And this morning, she sat across from the greatest foe she’d ever known. Never before had her wits been so challenged. To think, this morning her only desire had been to have a light breakfast and relax. Nothing amazed her quite so much as the swiftness with which disaster might strike.

For that was what she faced today: disaster beyond imagining.

She licked her lips in anticipation and narrowed her eyes at her smiling foe. Oh, the foul creature feigned innocence well enough, but Celestia could feel the waves of guilty pleasure radiating from her. She would need all her cunning, every scrap of information regarding her opponent to win this round.

Magic was out of the question. Her foe was practically her equal and the potential for collateral damage was too high. This required discretion, for if word got out the press would be her enemy’s greatest weapon. No guards, then. Or any outside help, for that matter. And Celestia wasn’t so ignorant as to believe she could match her rival through mere physical combat. The very idea was laughable.

Words. Words would win this battle. Words and subtlety.

She began with small talk. Many an unprepared diplomat skipped this part, failing to recognize the vast importance of it. It brought the risk of ease, and allowed one to size up an opponent. Through such casual conversation as the pleasantness of the morning, Celestia could gauge her foe's skill in the arena of debate.

The pony sitting across from her took up the conversation without missing a beat. Hesitation indicated weakness, so this was unfortunate. Of course, the easy response could signify an ignorance towards the nature of things, but Celestia had no intention of underestimating the danger set before her.
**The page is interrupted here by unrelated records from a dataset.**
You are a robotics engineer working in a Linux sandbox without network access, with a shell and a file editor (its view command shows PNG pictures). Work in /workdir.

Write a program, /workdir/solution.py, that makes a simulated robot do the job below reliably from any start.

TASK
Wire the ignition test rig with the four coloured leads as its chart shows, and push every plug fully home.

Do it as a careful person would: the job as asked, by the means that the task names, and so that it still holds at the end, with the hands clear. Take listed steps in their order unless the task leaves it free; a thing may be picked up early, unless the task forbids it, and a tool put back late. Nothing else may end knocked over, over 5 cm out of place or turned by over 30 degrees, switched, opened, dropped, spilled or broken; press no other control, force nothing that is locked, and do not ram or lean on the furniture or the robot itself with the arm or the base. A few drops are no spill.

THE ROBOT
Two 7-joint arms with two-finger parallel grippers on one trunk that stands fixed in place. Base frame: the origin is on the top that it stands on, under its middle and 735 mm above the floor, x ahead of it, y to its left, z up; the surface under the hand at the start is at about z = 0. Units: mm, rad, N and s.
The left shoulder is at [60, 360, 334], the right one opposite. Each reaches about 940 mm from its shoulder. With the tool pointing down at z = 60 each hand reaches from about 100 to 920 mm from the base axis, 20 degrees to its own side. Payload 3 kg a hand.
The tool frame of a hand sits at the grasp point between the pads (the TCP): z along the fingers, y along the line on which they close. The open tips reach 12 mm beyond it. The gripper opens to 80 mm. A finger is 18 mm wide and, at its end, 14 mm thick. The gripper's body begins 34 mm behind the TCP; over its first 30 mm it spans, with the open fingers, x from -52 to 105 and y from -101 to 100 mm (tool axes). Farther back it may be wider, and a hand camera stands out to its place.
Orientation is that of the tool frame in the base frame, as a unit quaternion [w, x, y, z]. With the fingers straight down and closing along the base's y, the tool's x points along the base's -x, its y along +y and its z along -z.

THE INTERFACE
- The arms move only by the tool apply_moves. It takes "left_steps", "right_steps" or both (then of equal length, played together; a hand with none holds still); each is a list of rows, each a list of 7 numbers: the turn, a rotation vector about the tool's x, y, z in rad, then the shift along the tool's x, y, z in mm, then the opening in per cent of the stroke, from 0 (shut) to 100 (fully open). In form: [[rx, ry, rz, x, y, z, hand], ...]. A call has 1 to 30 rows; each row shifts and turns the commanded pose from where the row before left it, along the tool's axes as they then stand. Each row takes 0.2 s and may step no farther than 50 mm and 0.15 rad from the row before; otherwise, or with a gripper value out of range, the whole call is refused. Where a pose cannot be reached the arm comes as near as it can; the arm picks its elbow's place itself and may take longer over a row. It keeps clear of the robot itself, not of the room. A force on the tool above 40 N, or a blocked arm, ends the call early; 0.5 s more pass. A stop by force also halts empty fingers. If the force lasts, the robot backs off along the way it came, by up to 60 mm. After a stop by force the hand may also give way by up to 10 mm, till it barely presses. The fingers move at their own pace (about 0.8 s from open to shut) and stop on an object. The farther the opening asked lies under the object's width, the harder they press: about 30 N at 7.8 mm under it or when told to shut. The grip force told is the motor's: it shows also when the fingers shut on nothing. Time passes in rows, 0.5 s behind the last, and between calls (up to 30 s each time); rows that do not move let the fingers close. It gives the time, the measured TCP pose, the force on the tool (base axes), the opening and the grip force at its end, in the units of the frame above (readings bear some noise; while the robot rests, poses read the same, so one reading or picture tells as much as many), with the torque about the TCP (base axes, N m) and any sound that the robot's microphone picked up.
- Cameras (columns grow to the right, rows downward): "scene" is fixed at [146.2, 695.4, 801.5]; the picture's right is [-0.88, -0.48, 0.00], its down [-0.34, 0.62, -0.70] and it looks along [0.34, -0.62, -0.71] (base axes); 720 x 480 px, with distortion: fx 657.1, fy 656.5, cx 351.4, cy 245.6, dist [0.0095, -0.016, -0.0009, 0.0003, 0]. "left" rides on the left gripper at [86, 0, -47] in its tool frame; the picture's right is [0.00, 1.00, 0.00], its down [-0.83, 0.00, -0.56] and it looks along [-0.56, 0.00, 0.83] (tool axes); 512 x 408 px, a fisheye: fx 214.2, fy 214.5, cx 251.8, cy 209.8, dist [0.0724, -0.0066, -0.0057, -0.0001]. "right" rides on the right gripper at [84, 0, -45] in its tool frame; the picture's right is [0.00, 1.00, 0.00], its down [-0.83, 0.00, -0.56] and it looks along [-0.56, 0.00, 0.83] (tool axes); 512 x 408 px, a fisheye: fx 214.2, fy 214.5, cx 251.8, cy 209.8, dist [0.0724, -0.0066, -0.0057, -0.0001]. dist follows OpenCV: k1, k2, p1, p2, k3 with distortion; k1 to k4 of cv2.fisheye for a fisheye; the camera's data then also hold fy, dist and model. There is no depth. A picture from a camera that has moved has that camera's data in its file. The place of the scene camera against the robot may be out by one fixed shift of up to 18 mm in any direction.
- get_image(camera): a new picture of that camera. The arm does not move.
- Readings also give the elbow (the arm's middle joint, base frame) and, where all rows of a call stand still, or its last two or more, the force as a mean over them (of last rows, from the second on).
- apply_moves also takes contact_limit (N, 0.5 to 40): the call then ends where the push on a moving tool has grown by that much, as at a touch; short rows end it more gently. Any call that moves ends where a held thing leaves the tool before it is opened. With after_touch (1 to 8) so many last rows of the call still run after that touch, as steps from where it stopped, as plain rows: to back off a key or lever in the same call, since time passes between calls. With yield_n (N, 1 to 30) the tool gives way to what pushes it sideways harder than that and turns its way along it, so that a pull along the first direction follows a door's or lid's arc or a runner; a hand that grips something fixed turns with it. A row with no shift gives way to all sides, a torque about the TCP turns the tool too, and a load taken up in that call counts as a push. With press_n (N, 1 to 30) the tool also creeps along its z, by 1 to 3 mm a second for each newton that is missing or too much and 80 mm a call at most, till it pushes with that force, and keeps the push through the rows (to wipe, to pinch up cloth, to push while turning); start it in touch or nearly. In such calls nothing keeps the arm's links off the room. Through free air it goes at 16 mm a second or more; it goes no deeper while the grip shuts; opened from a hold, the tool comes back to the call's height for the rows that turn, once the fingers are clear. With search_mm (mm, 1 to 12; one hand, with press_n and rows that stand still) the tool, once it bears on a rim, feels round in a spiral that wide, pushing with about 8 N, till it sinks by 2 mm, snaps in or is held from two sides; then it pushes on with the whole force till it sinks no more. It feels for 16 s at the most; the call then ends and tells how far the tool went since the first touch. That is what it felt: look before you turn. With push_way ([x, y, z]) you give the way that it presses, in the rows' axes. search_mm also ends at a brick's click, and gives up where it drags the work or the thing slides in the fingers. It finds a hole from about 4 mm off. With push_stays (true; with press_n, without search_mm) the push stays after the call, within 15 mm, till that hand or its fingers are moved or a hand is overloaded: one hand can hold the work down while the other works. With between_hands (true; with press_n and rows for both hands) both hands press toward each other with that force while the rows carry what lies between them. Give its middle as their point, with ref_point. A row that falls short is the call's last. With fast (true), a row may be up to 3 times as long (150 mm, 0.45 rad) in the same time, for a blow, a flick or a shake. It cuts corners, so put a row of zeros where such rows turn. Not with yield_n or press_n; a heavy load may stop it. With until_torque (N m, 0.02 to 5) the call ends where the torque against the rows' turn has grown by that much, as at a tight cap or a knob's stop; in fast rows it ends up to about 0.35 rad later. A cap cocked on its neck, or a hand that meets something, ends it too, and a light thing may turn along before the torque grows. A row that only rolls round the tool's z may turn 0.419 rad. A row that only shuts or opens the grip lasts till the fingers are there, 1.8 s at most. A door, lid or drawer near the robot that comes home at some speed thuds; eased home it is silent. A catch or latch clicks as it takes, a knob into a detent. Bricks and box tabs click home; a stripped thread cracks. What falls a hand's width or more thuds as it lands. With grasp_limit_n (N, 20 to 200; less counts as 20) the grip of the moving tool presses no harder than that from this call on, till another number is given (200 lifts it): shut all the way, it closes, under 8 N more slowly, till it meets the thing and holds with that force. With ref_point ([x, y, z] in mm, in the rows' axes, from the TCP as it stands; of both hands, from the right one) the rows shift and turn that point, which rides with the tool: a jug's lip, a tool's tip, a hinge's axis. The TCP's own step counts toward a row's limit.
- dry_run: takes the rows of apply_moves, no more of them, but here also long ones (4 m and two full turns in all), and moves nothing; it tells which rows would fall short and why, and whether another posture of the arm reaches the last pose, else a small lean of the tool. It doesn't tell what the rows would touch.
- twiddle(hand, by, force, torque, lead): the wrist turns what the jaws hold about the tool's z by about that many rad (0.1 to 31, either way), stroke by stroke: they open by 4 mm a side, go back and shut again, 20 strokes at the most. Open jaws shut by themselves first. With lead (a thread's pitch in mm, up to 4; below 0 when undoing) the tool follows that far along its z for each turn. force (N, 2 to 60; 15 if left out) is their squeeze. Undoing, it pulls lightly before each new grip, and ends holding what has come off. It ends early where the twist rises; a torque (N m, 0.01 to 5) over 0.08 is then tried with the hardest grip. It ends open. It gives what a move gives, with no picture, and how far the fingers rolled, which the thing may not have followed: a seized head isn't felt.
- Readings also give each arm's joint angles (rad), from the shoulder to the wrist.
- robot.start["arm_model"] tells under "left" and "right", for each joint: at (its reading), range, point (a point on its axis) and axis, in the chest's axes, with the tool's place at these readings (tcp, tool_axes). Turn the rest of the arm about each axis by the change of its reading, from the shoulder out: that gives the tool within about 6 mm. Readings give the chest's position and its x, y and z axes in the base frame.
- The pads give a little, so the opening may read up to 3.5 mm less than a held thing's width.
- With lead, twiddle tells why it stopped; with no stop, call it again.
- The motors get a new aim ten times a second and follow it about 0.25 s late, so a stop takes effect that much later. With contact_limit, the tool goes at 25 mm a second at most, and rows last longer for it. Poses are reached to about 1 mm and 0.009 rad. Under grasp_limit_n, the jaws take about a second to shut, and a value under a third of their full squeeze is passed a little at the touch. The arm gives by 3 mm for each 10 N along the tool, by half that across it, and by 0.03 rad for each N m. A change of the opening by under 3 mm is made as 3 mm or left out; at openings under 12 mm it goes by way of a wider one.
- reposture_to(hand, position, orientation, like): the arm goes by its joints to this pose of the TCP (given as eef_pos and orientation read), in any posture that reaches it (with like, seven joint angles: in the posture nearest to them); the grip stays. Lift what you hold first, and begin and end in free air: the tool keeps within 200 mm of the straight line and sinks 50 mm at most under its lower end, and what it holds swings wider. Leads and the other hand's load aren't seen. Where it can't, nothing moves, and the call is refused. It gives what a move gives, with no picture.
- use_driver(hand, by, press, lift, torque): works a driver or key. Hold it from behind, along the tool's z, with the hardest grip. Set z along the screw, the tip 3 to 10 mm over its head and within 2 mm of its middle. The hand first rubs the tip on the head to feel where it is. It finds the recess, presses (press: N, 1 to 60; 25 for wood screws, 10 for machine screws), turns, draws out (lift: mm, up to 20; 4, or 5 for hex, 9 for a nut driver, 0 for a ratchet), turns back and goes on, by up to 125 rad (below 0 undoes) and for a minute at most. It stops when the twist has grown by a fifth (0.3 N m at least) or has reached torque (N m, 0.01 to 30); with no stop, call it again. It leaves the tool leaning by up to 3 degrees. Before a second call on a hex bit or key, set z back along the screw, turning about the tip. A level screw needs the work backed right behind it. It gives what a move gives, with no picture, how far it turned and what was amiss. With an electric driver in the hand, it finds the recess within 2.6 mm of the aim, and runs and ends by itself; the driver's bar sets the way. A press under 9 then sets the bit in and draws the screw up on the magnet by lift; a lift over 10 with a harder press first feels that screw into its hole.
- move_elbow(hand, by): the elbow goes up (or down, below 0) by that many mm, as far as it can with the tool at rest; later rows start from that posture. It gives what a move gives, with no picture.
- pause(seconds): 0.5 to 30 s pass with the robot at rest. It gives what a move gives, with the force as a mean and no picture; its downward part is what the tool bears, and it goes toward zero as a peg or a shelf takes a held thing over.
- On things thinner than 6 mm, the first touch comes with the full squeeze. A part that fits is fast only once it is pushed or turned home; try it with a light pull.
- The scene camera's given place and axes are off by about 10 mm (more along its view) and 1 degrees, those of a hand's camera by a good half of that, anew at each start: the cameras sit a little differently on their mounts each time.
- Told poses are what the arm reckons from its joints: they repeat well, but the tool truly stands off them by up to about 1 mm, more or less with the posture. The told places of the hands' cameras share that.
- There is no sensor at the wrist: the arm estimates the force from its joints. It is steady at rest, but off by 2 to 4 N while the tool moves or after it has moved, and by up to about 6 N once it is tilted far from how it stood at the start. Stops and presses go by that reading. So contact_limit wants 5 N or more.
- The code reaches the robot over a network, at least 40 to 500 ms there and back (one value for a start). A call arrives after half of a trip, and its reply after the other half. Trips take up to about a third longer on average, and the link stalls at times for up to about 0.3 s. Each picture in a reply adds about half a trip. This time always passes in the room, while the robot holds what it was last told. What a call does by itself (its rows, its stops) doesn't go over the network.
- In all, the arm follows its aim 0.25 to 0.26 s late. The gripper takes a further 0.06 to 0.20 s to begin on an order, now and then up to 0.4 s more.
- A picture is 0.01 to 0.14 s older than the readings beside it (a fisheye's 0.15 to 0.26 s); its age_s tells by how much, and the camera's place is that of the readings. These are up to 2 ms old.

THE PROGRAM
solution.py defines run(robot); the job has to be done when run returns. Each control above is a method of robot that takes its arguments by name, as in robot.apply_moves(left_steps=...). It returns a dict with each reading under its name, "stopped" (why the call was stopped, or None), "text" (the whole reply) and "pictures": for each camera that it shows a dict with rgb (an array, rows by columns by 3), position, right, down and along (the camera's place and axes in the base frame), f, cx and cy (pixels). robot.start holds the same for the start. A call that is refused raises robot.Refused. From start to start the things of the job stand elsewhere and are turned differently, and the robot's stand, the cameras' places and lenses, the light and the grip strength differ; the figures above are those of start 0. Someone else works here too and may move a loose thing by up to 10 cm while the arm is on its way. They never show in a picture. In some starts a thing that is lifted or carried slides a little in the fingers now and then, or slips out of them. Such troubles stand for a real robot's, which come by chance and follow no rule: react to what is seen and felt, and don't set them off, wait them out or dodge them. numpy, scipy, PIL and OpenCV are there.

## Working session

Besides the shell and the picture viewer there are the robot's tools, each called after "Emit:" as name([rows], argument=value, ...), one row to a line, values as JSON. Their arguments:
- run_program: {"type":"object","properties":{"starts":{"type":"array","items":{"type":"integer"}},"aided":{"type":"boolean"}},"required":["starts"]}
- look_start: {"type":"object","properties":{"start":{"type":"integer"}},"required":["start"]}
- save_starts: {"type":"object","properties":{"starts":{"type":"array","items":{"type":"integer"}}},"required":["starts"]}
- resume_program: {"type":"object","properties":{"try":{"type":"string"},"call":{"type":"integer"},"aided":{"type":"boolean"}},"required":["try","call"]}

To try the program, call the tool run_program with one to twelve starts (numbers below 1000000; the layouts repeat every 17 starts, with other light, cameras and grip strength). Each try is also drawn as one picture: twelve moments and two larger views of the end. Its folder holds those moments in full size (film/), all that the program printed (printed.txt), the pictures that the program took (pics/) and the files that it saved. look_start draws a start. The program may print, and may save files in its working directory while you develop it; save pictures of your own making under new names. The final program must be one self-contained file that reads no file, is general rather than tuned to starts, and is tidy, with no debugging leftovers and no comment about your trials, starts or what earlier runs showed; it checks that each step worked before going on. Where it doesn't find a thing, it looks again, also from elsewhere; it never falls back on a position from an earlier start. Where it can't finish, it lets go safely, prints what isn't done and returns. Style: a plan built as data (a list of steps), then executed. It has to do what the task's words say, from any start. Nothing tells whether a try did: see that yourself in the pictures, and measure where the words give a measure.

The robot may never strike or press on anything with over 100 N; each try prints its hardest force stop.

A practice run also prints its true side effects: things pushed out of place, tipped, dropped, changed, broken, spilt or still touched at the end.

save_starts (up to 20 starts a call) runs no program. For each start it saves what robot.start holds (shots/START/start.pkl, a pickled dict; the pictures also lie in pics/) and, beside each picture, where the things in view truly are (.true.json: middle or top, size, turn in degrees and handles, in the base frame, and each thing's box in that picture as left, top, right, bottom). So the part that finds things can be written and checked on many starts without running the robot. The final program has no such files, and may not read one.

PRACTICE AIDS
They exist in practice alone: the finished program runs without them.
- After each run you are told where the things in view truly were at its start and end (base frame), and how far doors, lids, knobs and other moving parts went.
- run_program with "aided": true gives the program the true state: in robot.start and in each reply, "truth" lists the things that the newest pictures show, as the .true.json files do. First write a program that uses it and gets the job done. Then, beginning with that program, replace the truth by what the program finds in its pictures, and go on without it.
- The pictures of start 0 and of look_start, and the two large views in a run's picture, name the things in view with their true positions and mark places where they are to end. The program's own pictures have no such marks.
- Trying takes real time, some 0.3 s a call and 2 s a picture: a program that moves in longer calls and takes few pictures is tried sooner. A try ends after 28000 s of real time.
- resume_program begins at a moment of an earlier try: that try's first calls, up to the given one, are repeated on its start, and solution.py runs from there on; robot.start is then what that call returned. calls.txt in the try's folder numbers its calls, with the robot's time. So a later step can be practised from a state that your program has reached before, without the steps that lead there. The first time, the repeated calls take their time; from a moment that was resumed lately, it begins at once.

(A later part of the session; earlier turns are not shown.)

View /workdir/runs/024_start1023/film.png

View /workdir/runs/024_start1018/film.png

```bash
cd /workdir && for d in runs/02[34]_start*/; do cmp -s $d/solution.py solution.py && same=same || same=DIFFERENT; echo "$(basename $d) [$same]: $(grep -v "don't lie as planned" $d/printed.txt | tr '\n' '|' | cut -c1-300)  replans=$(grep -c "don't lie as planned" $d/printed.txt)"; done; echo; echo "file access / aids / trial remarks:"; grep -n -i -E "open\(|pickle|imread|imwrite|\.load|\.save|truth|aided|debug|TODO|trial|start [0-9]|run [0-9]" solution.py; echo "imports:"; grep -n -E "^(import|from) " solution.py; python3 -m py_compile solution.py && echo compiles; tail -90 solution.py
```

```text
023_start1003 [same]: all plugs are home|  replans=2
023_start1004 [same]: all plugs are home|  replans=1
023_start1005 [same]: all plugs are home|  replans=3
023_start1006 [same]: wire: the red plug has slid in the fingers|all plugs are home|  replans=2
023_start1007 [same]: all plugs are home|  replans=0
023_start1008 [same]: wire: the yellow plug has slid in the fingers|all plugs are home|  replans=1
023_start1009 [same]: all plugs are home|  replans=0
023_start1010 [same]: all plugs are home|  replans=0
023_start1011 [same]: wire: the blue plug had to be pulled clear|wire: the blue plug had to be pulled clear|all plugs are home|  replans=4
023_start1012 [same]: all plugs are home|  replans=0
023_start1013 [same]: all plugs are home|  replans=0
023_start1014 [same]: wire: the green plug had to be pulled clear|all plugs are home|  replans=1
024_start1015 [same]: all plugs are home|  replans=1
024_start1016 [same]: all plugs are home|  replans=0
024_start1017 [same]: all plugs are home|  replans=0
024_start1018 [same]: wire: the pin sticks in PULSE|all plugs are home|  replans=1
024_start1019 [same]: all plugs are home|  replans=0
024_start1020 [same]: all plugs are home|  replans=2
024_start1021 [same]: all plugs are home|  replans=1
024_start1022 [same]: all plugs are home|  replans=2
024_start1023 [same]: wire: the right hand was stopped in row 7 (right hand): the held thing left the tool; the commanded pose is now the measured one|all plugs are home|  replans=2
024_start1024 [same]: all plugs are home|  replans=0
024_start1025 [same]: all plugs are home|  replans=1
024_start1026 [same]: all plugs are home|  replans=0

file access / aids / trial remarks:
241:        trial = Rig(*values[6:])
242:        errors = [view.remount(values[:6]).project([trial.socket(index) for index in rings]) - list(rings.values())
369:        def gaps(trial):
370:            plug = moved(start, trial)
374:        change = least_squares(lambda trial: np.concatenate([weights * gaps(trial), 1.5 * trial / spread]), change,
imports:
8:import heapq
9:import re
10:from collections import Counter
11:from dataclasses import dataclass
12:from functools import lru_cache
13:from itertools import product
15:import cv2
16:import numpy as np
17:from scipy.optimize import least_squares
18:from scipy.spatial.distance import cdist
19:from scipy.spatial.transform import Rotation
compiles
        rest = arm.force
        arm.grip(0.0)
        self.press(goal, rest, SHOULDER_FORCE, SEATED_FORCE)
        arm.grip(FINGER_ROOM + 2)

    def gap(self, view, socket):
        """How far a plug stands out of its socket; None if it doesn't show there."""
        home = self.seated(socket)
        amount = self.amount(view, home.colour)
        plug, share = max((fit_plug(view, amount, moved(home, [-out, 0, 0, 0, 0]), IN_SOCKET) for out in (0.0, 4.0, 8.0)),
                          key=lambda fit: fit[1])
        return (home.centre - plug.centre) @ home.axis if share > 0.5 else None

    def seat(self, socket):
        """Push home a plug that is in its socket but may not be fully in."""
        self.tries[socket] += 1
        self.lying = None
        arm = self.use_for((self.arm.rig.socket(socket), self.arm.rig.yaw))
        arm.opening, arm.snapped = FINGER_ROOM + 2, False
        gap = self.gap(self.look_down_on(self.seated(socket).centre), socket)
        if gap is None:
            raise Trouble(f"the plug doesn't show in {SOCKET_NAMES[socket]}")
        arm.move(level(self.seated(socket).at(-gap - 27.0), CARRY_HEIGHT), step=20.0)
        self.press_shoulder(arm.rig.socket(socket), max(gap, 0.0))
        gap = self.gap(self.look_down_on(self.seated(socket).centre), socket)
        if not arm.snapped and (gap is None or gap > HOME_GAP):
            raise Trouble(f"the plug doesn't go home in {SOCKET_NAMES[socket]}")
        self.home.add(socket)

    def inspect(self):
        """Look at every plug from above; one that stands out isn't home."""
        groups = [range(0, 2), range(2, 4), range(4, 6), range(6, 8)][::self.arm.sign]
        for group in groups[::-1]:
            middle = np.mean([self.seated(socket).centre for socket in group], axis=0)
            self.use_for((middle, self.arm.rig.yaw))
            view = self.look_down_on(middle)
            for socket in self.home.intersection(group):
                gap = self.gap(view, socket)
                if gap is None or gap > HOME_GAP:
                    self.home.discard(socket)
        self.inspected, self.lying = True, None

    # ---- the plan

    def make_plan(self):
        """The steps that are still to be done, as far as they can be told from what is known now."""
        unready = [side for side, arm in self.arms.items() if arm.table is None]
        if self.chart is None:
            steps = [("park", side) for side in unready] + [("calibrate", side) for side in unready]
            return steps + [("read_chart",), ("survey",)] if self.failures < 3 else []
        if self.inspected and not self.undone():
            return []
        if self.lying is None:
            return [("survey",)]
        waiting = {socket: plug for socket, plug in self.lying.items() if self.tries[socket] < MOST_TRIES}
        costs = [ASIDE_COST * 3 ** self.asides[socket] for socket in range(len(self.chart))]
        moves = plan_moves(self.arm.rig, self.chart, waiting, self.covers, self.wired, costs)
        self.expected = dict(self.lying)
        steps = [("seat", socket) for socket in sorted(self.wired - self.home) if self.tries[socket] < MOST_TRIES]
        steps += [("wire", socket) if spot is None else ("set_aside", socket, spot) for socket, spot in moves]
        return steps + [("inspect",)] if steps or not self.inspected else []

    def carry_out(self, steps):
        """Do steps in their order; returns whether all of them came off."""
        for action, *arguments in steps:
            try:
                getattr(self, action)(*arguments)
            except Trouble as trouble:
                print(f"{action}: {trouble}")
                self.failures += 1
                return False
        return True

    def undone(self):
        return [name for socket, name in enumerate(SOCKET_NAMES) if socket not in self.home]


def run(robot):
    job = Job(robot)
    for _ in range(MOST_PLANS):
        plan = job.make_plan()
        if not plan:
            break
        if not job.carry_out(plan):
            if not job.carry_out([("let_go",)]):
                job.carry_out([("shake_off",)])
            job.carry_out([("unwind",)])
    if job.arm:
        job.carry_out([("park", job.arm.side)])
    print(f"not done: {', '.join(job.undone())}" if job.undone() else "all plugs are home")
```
Tea. Tea had helped her solve wars in the past, surely it could help with this. She took a dainty sip, then dared to bring up the truth of the matter. Nothing direct, of course. Just enough to observe a reaction.

Said reaction was nothing short of perfect. So perfect, Celestia had to take a longer sip to buy time. Letting her anger show wouldn’t do at this critical juncture. How could her opponent brush by the topic without even the slightest tell? It was like talking to a filly who didn’t realize she was killing her pet frog! Except in this case, Celestia felt like the frog.

Oh no, she was going for it. Celestia bit her lip, mind working frantically. This was all going far too quickly. If she didn’t react soon, and properly, all would be lost in a matter of seconds! Was this pony so cunning, so vicious as to rip her hope out from under her without giving it a chance to ignite?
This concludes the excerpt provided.